なお、保証料がかからない住宅ローンについては、後ほど深掘りして解説します。
さらに、インターネットバンキングの魅力は低金利な点にもあります。そもそも金利が低い金融機関を選べば、保証料や事務手数料を含めた住宅ローンの総返済額を抑えられるでしょう。
繰り上げ返済をする
保証料の支払い方法を一括前払いにした場合、繰り上げ返済すると短縮期間分の保証料が戻ってきます。
例えば、20年の住宅ローンを組んだものの繰り上げ返済して15年に短縮できたとしましょう。保証会社は、短縮できた5年間の保証をしなくて済むことになります。保証料は、最初に20年分で計算して支払っているため、短縮した5年分が返還されるのです。
繰り上げ返済によって保証料の一部が返ってくる仕組みは「戻し保証料」と呼ばれています。ただし、どの金融機関も戻し保証料の対応が可能とは限らないので、ご注意ください。
住宅ローンの保証料が設定されていないケースもある
先ほど少し触れましたが、金融機関や住宅ローンの商品によっては、保証料がそもそも設定されていないケースがあります。注意点を含め、具体的な内容を把握しておきましょう。
フラット35で支払う場合
フラット35は、金融機関が取り扱っている住宅ローンに対し、住宅金融支援機構が保証をつける仕組みになっています。そのため、保証会社と契約する必要がなく、保証料が発生しないのです。
新興銀行やインターネットバンキング
新興銀行やインターネットバンキングでは、保証料が設定されていない銀行が多くなっています。前述のように、インターネットバンキングは金利が低い傾向もあるため、住宅ローンをお得に組みたいなら、大手銀行や地方銀行だけに捉われず、さまざまな金融機関を検討してみてください。
【注意!】保証料が不要でもお得とは限らない
保証料が不要だからといって、必ずしも住宅ローンの総返済額が安くなるとは限りません。保証料がないかわりに、事務手数料が高額に設定されている場合があるのです。
その理由は、金融機関が審査を行う点にあります。保証料がないということは、保証会社と契約を結びません。そのため、金融機関が審査を行うことになり、その分事務手数料が高くなるのです。
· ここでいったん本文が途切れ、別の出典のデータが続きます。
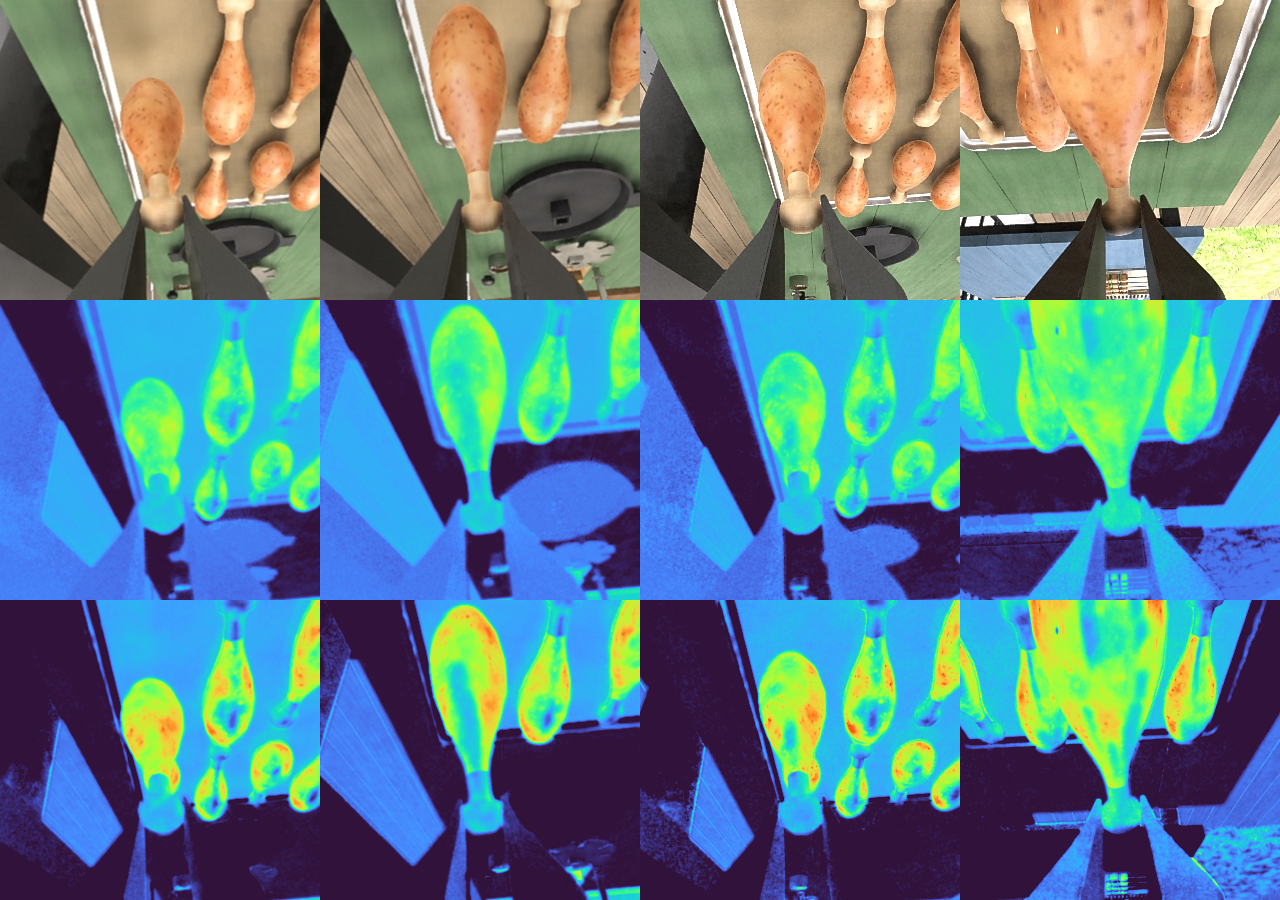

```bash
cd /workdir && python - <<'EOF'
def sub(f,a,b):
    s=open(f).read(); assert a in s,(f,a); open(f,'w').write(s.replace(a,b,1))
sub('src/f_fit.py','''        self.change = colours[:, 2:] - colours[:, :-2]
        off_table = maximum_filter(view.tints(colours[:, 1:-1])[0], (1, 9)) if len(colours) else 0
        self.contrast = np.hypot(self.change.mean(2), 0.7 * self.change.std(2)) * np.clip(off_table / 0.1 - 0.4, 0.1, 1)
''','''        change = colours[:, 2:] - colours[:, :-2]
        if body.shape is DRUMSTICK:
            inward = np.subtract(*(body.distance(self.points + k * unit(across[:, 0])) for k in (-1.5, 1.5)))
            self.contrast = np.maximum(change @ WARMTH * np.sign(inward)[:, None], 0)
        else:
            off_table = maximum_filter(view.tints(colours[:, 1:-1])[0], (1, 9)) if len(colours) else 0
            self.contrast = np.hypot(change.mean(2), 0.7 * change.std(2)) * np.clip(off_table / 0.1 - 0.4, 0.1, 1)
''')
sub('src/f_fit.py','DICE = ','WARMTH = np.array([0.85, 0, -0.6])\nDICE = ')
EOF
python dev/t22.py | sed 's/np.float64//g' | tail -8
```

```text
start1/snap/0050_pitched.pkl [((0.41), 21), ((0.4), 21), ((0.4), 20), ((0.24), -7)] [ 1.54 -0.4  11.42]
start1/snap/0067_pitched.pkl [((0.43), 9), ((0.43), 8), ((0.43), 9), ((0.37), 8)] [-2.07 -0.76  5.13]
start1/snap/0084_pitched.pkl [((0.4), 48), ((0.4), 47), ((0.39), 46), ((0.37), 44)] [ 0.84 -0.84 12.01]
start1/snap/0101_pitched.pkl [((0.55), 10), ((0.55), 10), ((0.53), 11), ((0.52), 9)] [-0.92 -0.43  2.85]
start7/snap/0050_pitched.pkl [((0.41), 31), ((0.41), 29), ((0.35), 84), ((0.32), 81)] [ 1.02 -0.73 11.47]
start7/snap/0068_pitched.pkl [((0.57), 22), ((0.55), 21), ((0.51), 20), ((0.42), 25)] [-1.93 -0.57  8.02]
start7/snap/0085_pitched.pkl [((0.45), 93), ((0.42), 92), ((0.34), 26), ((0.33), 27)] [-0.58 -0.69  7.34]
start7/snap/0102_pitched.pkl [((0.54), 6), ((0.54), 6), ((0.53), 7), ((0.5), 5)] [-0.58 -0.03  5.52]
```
また、保証料が不要な住宅ローンは、審査が厳しい傾向があります。保証会社と契約しないため、金融機関は「貸したお金が返済されない」というリスクを背負わなければなりません。ゆえに、審査基準も厳しくなっています。
保証料が不要の住宅ローンを検討する際は、事務手数料に着目し、審査基準が厳しくなることも頭に入れておきましょう。
おわりに
住宅ローンの保証料は、金融機関が背負うリスクを減らすために導入されています。住宅ローンの商品によっては、保証料が不要な場合もあります。しかし、どこの金融機関の住宅ローンを組むか検討するならば、保証料の仕組みや支払い方法なども知っておいた方が良いでしょう。
「住宅の購入予定がある」「住宅ローンを比較検討している」という方は、金利やプラン内容だけでなく、今回紹介した内容を参考に保証料にも注目してみてください。借入先や支払い方法をなかなか決められないようであればプロに相談し、ご自身のニーズに合う住宅ローンを見つけましょう。